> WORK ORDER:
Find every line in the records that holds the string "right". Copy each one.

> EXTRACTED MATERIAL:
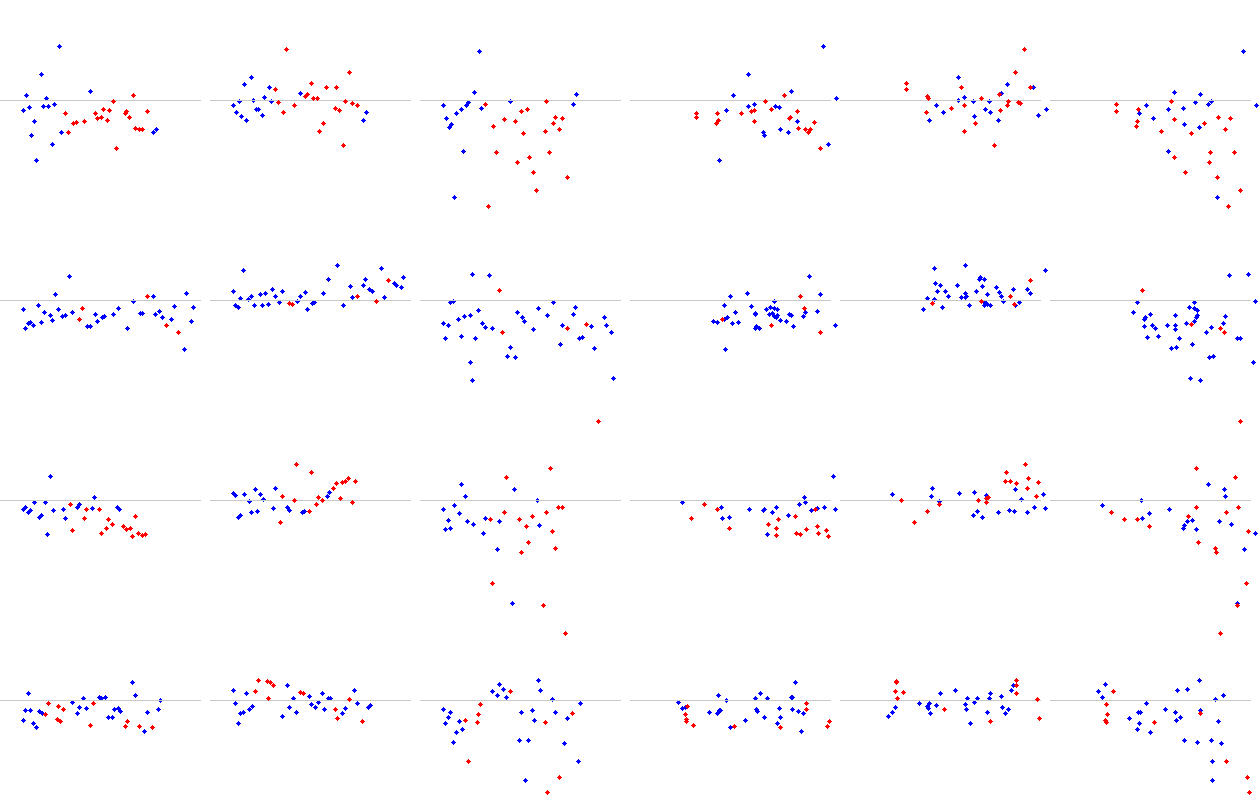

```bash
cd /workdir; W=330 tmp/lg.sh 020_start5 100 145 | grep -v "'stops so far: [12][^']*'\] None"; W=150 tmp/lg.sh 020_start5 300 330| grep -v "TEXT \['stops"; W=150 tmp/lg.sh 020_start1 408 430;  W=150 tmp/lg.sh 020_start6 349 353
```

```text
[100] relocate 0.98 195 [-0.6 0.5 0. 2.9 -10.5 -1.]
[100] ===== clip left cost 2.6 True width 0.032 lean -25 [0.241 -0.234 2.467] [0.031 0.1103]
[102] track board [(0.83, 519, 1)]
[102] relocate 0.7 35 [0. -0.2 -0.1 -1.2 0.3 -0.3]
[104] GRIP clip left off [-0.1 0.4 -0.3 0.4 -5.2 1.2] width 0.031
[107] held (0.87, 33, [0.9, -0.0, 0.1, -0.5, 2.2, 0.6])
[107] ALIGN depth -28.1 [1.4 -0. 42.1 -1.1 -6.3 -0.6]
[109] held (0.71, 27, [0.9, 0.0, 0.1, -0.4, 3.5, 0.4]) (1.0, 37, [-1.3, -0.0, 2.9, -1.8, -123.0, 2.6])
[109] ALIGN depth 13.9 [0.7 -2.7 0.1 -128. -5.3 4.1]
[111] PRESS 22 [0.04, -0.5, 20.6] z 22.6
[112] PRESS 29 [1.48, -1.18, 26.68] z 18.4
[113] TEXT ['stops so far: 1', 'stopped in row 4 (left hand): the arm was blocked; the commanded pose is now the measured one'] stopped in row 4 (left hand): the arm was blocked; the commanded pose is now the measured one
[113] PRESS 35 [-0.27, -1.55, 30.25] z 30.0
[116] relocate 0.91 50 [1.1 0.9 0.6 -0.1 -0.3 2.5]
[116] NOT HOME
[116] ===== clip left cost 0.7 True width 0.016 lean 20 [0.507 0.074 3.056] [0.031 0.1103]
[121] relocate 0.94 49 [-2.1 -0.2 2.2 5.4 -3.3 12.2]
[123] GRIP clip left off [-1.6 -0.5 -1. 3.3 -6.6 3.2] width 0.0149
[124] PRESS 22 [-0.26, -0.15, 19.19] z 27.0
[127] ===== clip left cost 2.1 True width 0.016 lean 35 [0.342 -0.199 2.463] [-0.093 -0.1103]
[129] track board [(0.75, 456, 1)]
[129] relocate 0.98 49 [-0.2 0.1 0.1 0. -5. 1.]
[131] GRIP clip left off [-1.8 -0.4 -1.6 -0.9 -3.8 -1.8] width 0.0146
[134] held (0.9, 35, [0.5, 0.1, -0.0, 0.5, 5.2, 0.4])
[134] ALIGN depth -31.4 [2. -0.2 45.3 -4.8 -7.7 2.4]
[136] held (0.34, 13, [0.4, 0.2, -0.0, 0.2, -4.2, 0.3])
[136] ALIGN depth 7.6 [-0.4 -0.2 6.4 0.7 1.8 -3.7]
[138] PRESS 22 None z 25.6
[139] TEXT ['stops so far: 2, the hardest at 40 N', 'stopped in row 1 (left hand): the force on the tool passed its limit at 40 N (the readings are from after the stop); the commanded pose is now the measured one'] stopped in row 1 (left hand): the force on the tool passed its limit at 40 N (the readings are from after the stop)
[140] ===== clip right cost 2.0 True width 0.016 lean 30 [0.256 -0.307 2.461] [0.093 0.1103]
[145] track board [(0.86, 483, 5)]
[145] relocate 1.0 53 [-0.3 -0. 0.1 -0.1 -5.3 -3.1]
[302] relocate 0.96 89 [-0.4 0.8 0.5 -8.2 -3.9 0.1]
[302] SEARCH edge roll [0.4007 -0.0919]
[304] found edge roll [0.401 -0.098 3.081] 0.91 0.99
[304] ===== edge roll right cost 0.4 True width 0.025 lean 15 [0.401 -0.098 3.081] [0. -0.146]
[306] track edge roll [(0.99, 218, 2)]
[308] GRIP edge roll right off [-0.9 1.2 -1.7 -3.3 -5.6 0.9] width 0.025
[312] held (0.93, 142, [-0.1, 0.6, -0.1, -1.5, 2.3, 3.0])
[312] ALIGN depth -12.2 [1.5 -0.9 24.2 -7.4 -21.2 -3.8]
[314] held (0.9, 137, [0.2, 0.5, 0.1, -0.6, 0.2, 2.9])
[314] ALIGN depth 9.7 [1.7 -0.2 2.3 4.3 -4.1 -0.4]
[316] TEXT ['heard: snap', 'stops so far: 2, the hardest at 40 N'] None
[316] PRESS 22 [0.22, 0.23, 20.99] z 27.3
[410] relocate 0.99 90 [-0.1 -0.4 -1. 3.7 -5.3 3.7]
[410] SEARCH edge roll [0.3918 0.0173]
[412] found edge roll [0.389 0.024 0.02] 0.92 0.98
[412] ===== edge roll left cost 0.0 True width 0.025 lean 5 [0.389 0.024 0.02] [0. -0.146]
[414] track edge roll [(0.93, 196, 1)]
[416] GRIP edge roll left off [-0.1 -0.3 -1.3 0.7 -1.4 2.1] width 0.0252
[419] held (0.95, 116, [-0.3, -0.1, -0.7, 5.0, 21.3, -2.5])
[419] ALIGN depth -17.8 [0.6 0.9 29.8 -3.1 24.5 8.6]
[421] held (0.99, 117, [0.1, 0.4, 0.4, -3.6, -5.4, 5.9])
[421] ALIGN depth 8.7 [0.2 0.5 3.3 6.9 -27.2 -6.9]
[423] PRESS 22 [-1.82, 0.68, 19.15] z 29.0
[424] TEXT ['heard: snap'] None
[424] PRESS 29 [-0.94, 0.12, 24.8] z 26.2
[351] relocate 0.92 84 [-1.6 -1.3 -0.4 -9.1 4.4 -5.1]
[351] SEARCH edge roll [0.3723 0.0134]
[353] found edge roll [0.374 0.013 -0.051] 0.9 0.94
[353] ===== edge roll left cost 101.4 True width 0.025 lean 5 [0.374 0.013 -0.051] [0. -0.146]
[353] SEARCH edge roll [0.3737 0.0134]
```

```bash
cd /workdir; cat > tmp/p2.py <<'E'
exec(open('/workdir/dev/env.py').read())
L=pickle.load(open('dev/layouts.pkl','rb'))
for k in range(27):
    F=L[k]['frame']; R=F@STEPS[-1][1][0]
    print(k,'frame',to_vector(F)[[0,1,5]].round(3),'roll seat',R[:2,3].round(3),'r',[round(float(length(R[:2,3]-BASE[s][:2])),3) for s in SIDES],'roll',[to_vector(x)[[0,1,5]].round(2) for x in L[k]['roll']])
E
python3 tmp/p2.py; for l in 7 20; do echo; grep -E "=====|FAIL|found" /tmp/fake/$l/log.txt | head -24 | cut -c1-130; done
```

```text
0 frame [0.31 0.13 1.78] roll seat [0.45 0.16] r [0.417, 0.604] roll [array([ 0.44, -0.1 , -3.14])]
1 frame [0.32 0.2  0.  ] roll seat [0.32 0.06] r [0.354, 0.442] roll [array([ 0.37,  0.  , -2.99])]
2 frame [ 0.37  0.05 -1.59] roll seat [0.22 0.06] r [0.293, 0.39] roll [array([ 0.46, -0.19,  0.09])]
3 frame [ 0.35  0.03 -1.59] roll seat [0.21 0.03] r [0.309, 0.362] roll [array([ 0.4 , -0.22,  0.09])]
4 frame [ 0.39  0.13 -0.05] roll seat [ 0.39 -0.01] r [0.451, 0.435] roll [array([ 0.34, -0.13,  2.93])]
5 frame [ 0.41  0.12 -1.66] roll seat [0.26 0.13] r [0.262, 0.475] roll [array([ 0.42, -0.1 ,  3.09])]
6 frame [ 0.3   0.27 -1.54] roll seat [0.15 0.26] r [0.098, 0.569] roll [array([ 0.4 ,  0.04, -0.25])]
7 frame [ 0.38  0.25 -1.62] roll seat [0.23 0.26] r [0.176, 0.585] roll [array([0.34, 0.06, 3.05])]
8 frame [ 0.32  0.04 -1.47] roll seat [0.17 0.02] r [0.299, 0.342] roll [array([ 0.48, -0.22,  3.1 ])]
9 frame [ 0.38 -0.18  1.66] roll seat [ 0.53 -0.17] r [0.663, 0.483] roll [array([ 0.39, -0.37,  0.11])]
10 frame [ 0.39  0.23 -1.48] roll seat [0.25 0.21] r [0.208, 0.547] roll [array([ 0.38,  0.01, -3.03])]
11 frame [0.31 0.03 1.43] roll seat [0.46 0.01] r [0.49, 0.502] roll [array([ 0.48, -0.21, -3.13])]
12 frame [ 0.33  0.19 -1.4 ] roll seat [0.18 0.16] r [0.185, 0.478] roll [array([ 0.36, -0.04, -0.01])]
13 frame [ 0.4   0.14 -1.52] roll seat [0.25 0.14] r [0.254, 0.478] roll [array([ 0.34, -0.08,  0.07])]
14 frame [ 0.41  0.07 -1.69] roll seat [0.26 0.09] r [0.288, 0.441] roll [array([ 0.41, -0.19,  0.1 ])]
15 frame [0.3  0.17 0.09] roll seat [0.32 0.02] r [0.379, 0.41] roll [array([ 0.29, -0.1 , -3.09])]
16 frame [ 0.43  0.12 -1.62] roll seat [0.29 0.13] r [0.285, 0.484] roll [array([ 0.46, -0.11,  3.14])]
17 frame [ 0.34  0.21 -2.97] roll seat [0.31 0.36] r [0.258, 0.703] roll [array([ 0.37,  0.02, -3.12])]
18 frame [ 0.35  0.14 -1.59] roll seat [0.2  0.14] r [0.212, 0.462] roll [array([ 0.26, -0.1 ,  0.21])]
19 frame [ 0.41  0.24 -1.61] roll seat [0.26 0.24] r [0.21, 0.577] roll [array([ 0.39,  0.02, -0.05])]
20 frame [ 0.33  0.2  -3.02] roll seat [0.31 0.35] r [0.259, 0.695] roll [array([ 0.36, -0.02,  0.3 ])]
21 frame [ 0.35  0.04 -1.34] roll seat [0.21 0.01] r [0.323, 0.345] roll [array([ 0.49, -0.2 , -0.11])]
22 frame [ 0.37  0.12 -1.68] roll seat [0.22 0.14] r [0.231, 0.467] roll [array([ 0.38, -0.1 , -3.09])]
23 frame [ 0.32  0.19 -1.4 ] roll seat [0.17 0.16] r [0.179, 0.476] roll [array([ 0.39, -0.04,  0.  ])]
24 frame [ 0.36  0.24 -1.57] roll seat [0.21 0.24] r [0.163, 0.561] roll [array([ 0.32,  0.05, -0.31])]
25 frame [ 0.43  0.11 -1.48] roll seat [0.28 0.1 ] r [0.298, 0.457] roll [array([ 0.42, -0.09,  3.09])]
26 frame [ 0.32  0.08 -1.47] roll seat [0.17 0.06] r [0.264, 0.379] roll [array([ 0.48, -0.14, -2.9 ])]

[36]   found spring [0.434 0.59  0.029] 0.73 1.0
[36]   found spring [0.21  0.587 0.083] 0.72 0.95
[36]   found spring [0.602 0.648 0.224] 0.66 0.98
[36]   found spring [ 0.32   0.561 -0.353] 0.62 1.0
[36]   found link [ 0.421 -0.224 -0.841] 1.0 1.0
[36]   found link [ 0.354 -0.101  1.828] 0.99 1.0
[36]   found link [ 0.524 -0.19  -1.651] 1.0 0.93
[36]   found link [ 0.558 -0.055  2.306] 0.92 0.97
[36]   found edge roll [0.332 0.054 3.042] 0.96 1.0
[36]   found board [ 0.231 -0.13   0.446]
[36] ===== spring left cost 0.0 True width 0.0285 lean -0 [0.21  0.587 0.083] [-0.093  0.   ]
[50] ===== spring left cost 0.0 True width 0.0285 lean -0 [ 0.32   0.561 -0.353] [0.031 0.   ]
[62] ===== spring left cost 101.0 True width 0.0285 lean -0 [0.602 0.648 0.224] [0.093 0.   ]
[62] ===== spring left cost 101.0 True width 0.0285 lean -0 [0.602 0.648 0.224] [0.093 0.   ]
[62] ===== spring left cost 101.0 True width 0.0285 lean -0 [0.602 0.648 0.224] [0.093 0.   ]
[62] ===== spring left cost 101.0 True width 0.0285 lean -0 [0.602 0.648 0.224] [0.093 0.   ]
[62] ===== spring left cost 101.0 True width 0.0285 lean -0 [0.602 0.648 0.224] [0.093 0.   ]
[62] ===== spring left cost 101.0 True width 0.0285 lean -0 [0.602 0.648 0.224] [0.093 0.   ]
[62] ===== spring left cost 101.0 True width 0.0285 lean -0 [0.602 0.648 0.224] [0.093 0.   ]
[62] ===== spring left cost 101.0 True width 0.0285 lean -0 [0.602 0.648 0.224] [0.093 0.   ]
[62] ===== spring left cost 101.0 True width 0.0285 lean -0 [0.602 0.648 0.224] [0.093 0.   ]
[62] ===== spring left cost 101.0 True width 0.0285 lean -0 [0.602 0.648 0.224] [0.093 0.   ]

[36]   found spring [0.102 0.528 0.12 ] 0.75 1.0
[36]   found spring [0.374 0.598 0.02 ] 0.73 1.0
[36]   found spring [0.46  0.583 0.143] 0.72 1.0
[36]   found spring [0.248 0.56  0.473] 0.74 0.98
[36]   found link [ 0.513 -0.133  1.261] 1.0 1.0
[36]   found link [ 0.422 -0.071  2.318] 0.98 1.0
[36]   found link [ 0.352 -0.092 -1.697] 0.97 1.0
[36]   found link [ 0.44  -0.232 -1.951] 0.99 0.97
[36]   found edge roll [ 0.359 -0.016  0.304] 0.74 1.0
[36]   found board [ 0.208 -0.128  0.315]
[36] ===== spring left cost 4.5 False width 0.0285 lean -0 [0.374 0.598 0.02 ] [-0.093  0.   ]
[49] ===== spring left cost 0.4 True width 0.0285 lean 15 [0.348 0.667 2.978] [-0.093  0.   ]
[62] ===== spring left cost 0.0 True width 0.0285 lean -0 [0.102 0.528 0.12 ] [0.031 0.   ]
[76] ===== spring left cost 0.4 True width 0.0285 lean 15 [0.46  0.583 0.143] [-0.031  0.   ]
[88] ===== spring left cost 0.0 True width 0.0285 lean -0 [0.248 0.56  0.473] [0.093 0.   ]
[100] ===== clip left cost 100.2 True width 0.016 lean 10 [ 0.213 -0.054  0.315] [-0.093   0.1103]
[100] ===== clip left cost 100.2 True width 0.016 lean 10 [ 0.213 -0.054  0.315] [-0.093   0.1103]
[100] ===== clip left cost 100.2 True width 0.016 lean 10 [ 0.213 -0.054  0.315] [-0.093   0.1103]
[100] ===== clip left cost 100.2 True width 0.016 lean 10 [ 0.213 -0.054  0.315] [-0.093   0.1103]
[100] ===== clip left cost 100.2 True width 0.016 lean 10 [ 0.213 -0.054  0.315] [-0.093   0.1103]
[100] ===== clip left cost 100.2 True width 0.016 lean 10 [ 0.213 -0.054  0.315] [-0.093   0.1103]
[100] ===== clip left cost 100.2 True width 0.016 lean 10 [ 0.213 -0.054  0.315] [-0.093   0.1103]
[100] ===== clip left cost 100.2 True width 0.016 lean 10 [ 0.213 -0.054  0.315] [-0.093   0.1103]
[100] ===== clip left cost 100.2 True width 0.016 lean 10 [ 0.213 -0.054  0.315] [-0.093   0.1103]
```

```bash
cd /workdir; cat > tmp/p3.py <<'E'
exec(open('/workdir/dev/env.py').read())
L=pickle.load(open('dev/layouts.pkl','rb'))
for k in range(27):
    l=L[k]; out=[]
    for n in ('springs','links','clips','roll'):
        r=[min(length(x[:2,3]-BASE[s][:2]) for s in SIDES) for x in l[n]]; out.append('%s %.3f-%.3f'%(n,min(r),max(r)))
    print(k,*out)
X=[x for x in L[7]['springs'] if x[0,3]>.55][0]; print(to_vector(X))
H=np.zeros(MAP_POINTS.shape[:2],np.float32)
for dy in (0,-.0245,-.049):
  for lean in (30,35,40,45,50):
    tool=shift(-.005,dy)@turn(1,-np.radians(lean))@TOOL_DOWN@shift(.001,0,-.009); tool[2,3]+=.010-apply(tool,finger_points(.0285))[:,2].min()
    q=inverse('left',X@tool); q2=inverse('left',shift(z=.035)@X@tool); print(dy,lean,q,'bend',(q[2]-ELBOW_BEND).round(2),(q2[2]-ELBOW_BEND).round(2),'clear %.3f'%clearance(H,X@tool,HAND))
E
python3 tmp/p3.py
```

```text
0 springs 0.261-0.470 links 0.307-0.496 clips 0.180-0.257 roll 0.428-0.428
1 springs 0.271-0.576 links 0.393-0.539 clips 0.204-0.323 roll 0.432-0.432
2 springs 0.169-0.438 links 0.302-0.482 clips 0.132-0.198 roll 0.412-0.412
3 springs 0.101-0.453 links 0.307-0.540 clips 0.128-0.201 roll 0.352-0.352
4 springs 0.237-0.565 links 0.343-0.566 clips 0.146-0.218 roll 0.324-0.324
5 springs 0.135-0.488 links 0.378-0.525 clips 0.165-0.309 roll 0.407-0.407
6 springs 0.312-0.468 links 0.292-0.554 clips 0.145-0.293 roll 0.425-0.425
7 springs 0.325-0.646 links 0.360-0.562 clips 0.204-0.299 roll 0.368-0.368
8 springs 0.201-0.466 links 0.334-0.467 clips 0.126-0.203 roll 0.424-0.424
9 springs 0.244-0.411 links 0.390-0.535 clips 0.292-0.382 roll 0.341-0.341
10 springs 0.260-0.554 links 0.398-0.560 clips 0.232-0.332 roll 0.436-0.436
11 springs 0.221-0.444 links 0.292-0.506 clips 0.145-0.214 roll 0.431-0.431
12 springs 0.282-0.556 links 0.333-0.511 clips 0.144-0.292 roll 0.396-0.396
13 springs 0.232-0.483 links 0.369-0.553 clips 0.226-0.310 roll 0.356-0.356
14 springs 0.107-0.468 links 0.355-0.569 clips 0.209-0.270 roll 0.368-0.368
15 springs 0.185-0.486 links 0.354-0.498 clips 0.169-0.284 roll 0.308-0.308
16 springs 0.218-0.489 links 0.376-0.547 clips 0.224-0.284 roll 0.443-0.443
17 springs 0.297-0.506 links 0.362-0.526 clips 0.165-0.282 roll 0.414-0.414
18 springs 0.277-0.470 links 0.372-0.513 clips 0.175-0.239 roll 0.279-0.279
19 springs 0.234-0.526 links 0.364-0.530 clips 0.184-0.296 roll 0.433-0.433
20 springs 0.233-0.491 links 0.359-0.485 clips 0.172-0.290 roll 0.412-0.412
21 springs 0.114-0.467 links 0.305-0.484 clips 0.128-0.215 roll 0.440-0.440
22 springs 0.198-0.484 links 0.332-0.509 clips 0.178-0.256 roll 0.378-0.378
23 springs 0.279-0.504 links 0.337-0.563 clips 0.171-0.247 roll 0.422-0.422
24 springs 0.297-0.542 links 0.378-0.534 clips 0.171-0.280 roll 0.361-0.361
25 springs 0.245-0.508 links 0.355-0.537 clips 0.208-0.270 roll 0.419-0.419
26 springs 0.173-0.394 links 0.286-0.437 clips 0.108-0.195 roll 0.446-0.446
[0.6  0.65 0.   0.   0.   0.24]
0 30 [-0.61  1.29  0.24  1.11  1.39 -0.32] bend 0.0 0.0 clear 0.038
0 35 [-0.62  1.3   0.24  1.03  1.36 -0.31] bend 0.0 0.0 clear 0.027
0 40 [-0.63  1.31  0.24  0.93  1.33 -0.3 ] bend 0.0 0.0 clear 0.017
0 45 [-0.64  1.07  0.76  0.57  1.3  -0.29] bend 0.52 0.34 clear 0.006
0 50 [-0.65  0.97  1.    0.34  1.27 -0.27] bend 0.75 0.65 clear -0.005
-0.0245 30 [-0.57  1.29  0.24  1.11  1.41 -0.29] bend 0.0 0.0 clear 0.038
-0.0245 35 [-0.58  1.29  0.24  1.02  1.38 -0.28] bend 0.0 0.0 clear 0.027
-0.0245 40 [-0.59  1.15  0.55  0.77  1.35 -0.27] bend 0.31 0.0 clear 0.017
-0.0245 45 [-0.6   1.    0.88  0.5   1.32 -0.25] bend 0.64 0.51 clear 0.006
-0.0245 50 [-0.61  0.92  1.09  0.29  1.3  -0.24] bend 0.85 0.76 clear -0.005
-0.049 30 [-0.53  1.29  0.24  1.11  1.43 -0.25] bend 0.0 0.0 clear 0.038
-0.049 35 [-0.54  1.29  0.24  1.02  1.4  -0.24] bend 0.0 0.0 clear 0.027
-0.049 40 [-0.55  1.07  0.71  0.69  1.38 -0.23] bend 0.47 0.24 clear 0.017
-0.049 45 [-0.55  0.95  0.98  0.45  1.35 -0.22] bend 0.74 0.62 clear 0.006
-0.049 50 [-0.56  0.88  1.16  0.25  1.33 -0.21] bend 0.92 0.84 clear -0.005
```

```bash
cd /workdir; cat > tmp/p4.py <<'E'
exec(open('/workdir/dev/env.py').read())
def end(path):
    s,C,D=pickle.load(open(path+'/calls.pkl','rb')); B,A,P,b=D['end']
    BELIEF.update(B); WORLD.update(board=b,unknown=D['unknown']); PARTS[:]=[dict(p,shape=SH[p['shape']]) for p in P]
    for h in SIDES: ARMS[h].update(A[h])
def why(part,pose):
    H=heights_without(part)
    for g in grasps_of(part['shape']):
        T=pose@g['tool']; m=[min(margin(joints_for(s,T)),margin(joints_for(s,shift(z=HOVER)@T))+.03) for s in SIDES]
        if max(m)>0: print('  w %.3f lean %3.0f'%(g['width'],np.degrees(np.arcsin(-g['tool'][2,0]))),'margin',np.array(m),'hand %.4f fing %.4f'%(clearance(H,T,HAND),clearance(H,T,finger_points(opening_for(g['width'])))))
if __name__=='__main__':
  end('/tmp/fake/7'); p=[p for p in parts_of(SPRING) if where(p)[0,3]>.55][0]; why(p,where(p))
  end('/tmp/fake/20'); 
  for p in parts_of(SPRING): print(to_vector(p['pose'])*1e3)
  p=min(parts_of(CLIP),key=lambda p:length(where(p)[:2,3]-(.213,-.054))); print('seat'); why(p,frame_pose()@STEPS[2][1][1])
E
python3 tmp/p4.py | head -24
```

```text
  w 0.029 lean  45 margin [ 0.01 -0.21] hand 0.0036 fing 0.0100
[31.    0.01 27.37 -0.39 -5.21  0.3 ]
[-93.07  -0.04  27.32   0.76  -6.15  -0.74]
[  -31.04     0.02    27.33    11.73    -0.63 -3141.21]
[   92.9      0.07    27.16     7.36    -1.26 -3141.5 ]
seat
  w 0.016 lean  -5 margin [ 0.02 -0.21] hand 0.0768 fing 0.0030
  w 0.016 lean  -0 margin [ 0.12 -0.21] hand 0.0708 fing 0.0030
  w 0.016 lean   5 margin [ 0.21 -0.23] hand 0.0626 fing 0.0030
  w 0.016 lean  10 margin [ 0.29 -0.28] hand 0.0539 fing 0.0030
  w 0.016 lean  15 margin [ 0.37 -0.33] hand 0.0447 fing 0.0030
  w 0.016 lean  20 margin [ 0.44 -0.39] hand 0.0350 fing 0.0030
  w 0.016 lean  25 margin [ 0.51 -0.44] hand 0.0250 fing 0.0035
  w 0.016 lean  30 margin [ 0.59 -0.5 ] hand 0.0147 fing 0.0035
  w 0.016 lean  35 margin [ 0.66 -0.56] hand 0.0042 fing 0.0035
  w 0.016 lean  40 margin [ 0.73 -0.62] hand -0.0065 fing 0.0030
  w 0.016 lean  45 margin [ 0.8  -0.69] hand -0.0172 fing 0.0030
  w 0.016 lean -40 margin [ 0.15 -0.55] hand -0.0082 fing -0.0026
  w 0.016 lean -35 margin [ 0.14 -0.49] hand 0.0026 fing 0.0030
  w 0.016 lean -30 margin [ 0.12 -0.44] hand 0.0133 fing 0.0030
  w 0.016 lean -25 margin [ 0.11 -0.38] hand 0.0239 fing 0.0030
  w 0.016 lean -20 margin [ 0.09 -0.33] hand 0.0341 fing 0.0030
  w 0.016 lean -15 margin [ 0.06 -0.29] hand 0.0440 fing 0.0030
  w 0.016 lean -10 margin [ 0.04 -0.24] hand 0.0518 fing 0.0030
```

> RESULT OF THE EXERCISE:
[140] ===== clip right cost 2.0 True width 0.016 lean 30 [0.256 -0.307 2.461] [0.093 0.1103]
[304] ===== edge roll right cost 0.4 True width 0.025 lean 15 [0.401 -0.098 3.081] [0. -0.146]
[308] GRIP edge roll right off [-0.9 1.2 -1.7 -3.3 -5.6 0.9] width 0.025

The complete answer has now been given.